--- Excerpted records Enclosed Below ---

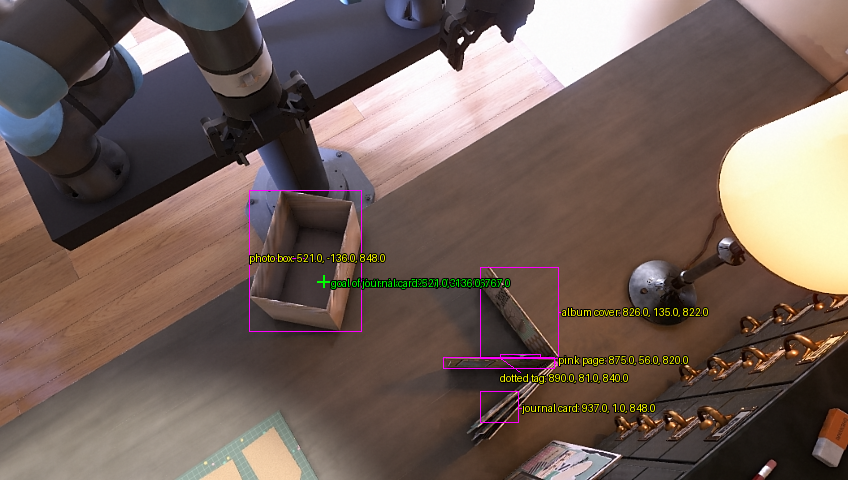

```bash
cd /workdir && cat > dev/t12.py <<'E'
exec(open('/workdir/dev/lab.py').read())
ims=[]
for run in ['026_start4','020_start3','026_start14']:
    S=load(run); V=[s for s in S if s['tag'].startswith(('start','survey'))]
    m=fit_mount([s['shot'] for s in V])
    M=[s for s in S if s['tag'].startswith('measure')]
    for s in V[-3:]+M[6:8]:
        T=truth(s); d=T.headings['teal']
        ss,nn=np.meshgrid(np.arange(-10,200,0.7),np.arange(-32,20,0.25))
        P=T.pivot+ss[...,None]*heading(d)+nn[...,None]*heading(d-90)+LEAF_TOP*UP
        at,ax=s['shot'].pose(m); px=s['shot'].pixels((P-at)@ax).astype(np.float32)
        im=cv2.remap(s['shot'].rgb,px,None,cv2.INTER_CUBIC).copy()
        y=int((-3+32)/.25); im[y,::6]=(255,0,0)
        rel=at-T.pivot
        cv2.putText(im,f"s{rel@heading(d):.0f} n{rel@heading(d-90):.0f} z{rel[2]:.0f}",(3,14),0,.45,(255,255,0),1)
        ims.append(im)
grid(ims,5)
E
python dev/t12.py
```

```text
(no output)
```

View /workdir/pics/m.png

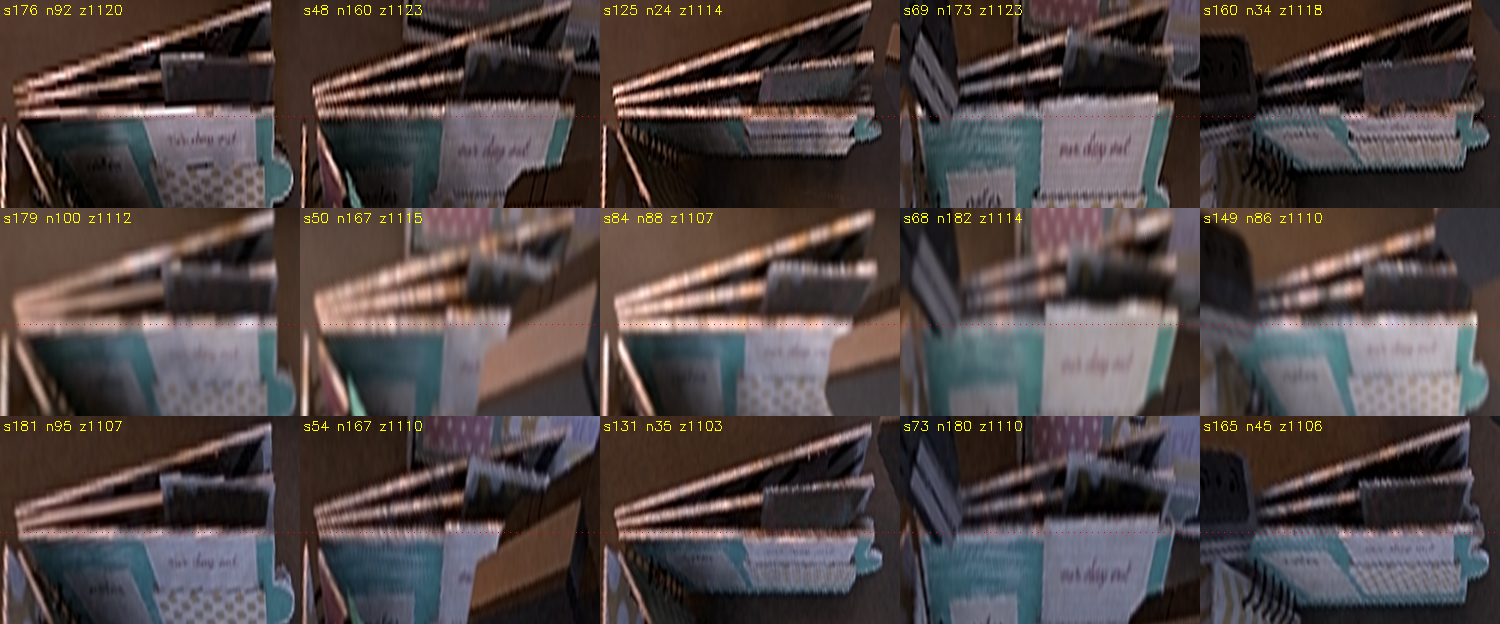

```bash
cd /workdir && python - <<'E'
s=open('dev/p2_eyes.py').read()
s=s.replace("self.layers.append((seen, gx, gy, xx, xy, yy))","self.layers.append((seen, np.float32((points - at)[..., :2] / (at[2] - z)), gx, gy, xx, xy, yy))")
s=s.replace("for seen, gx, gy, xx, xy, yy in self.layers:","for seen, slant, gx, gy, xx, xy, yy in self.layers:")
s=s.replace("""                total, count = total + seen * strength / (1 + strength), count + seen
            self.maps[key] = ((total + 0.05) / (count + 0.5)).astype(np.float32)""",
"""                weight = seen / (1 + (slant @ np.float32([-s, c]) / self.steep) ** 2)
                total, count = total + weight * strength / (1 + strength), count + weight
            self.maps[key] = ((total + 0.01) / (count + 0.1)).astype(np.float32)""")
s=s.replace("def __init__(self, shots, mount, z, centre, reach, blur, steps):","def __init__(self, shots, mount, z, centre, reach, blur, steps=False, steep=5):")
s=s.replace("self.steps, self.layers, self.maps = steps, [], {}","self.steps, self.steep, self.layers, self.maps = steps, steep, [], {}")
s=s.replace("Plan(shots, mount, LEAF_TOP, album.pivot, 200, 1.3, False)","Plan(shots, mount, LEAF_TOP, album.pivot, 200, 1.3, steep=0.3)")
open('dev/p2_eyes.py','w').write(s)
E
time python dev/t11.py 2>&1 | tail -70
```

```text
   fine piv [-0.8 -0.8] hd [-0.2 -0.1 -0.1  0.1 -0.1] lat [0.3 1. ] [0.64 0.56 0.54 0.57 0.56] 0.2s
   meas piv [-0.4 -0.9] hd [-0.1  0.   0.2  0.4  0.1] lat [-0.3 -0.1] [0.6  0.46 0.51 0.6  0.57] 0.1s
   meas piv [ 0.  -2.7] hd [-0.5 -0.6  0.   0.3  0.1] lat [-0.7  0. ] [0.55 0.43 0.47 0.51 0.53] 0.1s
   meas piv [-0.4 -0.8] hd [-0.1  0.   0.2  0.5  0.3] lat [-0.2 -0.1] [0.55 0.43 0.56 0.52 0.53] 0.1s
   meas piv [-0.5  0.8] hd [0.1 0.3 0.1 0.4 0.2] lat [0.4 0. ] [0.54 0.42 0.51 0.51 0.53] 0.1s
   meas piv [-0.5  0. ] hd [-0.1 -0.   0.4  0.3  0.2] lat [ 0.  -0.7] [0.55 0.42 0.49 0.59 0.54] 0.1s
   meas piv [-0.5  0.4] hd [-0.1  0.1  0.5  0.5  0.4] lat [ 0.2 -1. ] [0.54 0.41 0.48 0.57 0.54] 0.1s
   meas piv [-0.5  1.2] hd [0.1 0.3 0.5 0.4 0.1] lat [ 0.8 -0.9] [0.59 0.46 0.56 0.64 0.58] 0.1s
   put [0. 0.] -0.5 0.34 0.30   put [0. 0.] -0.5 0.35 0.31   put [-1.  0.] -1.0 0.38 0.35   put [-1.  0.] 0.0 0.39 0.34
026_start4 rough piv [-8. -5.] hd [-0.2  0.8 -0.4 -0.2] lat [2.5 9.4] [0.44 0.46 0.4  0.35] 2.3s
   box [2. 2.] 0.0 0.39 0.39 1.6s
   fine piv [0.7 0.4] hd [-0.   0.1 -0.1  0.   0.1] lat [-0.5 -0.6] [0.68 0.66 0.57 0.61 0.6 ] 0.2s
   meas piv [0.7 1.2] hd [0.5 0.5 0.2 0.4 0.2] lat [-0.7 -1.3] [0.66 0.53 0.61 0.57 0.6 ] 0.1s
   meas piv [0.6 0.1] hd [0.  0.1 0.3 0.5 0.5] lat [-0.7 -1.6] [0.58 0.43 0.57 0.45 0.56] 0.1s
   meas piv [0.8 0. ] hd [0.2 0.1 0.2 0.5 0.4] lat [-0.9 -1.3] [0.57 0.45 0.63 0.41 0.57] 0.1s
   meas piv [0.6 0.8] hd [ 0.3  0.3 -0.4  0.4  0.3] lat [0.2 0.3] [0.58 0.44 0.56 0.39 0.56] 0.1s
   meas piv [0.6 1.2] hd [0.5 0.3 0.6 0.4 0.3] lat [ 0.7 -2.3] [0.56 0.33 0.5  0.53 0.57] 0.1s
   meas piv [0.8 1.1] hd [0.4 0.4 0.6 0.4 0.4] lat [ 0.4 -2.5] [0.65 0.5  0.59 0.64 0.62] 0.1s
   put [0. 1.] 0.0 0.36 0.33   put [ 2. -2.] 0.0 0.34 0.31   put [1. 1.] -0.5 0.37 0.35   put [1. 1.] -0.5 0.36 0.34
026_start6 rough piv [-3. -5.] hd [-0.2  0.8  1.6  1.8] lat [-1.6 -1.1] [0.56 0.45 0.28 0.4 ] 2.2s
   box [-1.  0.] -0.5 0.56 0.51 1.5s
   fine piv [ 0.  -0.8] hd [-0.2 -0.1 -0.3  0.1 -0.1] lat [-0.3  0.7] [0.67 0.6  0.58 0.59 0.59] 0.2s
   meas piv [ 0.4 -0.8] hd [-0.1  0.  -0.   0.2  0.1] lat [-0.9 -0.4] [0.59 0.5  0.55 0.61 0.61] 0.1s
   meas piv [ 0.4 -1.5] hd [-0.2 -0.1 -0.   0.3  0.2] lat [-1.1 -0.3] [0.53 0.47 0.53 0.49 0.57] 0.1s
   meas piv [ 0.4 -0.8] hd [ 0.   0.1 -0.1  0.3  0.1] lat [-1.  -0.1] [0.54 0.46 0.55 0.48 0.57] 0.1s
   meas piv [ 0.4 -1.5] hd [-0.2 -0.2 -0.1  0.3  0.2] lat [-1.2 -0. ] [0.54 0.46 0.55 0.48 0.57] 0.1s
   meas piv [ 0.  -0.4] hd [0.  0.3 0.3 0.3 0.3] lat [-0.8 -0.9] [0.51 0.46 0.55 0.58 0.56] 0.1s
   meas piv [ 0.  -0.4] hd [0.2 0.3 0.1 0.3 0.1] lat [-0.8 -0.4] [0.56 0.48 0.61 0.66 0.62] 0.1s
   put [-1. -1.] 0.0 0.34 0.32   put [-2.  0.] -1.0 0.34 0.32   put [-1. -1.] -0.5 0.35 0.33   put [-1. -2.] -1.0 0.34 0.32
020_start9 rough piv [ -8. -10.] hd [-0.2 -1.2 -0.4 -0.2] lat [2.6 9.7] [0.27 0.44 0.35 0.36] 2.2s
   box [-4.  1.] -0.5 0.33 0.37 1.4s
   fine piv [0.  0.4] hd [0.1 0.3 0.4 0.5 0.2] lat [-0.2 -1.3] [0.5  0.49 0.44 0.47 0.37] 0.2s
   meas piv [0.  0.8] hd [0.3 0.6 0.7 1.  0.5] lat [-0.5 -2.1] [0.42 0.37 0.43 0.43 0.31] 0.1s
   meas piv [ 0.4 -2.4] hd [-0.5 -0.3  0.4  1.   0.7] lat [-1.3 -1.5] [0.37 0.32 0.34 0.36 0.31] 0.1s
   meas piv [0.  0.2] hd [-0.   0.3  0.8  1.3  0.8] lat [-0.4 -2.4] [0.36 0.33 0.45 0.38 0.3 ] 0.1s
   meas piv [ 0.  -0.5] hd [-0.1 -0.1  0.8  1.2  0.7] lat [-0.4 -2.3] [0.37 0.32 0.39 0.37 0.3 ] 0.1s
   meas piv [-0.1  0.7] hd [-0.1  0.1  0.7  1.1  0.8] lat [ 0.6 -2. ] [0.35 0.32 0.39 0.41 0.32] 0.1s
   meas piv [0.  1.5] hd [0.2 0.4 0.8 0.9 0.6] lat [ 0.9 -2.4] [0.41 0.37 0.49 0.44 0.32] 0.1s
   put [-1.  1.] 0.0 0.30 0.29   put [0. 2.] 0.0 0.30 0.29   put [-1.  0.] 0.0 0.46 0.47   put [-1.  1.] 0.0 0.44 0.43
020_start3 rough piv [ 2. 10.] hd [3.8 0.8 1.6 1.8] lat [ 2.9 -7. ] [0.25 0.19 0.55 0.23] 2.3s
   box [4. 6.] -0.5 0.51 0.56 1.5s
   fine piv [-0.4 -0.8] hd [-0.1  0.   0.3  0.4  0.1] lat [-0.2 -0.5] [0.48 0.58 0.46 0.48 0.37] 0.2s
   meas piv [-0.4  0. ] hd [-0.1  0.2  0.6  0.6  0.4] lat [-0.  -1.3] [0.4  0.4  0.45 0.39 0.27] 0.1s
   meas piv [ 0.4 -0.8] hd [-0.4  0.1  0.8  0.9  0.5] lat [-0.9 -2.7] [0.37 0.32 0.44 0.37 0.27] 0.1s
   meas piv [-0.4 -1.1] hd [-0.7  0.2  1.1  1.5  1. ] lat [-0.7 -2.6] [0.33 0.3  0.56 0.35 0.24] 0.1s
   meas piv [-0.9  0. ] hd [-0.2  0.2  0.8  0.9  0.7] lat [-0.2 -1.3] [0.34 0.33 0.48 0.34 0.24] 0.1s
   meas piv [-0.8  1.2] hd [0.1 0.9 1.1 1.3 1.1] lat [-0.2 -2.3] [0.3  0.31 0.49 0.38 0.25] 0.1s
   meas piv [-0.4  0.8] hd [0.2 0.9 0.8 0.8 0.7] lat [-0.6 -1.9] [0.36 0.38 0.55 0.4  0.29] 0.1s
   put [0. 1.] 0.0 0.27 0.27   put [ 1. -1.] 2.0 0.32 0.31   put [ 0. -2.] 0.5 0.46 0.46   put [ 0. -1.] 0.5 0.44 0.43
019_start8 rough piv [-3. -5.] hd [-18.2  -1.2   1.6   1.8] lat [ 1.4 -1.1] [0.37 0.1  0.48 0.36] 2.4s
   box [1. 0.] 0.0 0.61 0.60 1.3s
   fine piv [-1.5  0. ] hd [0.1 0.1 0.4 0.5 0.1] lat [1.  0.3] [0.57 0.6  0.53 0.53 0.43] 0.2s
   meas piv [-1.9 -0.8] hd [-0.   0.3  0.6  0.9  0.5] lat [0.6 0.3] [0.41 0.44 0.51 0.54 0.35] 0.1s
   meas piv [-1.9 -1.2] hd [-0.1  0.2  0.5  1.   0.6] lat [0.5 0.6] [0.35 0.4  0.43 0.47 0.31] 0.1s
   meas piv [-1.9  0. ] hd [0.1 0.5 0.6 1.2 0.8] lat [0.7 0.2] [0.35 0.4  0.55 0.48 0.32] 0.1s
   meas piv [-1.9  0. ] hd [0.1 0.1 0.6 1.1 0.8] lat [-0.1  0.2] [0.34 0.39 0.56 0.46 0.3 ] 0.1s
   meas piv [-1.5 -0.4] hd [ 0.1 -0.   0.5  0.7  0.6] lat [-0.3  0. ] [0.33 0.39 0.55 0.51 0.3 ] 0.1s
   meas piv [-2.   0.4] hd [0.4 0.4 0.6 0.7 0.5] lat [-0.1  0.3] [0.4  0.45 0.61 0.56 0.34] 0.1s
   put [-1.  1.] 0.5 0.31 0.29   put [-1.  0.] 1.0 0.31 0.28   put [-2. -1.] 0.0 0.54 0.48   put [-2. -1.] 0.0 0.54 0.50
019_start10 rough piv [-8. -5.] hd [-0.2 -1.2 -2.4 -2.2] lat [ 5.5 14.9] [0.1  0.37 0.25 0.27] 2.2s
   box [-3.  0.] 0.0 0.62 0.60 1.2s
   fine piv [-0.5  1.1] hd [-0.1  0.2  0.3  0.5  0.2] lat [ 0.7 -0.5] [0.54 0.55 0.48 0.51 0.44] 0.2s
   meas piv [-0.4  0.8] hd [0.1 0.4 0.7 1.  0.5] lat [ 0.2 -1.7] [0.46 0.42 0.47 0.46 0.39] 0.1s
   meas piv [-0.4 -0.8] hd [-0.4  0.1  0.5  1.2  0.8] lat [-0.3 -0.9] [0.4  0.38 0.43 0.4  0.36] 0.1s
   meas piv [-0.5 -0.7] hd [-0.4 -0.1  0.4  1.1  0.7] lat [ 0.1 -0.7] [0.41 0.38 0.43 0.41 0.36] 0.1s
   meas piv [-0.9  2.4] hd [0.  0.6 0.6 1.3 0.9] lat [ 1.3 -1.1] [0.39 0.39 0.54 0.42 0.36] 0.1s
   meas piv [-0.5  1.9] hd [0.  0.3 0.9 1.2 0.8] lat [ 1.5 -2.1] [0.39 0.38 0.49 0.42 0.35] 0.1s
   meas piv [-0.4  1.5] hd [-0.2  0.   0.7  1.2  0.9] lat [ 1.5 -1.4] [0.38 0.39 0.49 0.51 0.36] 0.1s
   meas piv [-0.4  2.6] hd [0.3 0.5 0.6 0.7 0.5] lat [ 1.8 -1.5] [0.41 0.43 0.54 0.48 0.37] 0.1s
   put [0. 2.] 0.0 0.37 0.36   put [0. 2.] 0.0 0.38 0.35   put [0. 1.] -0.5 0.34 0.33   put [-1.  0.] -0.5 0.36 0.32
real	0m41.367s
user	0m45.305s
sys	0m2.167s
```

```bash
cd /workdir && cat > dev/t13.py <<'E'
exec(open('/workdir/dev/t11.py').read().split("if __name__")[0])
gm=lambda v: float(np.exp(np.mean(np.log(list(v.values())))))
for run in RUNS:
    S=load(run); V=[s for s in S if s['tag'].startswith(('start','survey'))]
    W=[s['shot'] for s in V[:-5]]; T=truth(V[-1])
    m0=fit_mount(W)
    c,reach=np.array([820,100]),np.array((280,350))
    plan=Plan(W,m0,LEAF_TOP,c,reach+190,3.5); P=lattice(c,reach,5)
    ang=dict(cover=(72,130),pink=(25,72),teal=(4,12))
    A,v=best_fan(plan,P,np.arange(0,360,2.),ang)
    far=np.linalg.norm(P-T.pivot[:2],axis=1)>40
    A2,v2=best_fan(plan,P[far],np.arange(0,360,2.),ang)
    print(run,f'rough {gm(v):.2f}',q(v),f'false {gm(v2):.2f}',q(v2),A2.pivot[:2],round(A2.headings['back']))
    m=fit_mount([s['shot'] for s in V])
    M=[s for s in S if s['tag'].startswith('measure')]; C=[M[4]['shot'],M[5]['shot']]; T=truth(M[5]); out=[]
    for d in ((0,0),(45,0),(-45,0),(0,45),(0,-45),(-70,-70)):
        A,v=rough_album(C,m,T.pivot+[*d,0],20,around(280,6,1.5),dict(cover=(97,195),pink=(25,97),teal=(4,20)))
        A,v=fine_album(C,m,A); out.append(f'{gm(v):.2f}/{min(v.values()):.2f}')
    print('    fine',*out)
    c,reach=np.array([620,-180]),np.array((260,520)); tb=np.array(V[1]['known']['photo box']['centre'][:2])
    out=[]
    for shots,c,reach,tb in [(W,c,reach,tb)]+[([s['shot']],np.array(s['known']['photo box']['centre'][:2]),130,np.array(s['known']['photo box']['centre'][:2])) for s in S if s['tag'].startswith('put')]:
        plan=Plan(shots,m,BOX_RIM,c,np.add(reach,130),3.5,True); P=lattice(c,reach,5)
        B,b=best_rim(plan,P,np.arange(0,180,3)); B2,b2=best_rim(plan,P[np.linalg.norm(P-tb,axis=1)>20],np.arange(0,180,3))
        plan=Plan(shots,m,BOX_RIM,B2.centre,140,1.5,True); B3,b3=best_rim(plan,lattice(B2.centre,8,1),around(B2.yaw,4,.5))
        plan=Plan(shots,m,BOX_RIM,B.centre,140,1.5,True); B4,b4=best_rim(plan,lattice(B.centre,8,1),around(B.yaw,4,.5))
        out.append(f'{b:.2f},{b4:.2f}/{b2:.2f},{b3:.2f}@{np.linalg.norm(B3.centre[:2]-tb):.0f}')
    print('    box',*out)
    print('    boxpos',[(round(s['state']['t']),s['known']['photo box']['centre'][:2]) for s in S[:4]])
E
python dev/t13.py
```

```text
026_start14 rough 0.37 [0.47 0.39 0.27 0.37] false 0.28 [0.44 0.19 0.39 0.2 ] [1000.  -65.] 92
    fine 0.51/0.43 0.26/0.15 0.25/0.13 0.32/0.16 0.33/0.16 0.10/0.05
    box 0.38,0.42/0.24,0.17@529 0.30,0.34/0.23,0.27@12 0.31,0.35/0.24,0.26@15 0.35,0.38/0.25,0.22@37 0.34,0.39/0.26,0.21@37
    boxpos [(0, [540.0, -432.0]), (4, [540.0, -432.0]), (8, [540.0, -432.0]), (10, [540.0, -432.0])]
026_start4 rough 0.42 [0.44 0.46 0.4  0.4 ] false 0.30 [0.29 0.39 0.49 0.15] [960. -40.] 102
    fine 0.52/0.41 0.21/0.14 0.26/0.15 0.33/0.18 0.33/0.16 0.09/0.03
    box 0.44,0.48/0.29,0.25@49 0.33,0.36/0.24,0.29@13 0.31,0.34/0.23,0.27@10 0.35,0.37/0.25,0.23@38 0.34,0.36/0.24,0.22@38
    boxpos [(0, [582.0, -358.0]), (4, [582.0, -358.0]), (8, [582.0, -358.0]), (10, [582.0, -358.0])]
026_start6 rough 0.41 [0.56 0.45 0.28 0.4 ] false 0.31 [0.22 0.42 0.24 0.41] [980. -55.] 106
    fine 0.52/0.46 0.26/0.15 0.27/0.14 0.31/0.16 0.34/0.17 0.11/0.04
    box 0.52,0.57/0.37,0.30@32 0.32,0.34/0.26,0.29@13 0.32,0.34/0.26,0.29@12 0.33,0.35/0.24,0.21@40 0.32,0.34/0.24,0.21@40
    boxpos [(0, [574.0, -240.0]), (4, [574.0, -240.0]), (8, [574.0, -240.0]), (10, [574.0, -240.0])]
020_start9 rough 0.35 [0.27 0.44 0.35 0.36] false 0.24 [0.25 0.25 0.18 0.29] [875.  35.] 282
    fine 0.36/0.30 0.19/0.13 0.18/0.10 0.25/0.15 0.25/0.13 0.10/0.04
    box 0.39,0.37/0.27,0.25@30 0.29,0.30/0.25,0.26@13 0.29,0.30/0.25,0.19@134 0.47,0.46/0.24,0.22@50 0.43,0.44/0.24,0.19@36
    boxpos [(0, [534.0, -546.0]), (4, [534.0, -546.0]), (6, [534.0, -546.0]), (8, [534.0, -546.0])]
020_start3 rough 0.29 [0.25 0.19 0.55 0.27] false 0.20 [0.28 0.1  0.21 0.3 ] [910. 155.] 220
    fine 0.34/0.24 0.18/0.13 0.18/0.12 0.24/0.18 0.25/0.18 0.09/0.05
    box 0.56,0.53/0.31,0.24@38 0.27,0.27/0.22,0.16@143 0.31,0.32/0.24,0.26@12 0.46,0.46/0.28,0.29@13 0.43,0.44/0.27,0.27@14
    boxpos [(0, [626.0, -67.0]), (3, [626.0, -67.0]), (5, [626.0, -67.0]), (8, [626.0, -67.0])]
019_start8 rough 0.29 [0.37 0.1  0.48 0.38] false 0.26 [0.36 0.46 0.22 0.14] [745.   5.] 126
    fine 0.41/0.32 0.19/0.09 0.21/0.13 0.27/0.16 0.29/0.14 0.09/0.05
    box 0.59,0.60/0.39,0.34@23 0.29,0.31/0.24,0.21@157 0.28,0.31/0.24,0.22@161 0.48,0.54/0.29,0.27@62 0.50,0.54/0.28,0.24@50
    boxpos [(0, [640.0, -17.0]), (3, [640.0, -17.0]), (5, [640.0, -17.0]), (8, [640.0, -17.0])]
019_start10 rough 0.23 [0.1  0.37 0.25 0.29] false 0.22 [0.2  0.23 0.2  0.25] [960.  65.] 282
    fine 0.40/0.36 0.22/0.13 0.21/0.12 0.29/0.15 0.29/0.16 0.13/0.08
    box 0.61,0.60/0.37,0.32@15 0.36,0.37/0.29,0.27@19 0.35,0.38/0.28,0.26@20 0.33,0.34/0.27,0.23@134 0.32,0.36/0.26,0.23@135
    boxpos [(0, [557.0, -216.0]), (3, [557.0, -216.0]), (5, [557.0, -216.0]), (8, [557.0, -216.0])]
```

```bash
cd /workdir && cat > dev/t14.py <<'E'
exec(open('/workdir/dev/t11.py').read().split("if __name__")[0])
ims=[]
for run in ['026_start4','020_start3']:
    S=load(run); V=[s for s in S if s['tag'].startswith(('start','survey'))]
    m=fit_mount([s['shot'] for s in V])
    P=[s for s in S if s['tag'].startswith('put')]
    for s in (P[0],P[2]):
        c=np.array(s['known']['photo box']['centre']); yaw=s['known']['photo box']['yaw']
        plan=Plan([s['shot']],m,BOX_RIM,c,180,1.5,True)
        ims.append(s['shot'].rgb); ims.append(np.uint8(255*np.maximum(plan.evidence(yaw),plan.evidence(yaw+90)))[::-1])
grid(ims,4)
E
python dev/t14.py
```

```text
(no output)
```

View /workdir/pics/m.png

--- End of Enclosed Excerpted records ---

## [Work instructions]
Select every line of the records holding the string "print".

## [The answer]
    print(run,f'rough {gm(v):.2f}',q(v),f'false {gm(v2):.2f}',q(v2),A2.pivot[:2],round(A2.headings['back']))
    print('    fine',*out)
    print('    box',*out)
    print('    boxpos',[(round(s['state']['t']),s['known']['photo box']['centre'][:2]) for s in S[:4]])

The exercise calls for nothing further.